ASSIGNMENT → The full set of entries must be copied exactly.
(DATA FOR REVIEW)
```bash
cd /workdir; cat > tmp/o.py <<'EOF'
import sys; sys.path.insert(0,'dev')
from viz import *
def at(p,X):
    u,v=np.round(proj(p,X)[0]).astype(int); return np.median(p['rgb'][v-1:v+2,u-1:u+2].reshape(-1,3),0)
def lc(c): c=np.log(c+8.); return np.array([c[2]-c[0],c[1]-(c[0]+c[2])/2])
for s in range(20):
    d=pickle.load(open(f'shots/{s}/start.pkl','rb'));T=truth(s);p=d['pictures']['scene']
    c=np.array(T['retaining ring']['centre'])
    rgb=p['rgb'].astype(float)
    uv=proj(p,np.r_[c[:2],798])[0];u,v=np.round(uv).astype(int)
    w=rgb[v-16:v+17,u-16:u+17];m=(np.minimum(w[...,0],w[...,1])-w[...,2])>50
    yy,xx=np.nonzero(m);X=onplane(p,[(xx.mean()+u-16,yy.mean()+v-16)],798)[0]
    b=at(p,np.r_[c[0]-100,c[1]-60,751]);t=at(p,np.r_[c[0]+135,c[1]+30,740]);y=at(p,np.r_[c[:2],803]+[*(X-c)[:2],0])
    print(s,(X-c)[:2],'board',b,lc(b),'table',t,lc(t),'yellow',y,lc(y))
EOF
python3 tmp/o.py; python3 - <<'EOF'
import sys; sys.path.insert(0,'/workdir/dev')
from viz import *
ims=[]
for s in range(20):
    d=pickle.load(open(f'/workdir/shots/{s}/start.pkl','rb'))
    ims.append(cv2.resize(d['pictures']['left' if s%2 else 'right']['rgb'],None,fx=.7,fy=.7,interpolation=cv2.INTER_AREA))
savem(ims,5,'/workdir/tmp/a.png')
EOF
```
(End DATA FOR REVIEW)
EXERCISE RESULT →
```bash
cd /workdir; cat > tmp/o.py <<'EOF'
import sys; sys.path.insert(0,'dev')
from viz import *
def at(p,X):
    u,v=np.round(proj(p,X)[0]).astype(int); return np.median(p['rgb'][v-1:v+2,u-1:u+2].reshape(-1,3),0)
def lc(c): c=np.log(c+8.); return np.array([c[2]-c[0],c[1]-(c[0]+c[2])/2])
for s in range(20):
    d=pickle.load(open(f'shots/{s}/start.pkl','rb'));T=truth(s);p=d['pictures']['scene']
    c=np.array(T['retaining ring']['centre'])
    rgb=p['rgb'].astype(float)
    uv=proj(p,np.r_[c[:2],798])[0];u,v=np.round(uv).astype(int)
    w=rgb[v-16:v+17,u-16:u+17];m=(np.minimum(w[...,0],w[...,1])-w[...,2])>50
    yy,xx=np.nonzero(m);X=onplane(p,[(xx.mean()+u-16,yy.mean()+v-16)],798)[0]
    b=at(p,np.r_[c[0]-100,c[1]-60,751]);t=at(p,np.r_[c[0]+135,c[1]+30,740]);y=at(p,np.r_[c[:2],803]+[*(X-c)[:2],0])
    print(s,(X-c)[:2],'board',b,lc(b),'table',t,lc(t),'yellow',y,lc(y))
EOF
python3 tmp/o.py; python3 - <<'EOF'
import sys; sys.path.insert(0,'/workdir/dev')
from viz import *
ims=[]
for s in range(20):
    d=pickle.load(open(f'/workdir/shots/{s}/start.pkl','rb'))
    ims.append(cv2.resize(d['pictures']['left' if s%2 else 'right']['rgb'],None,fx=.7,fy=.7,interpolation=cv2.INTER_AREA))
savem(ims,5,'/workdir/tmp/a.png')
EOF
```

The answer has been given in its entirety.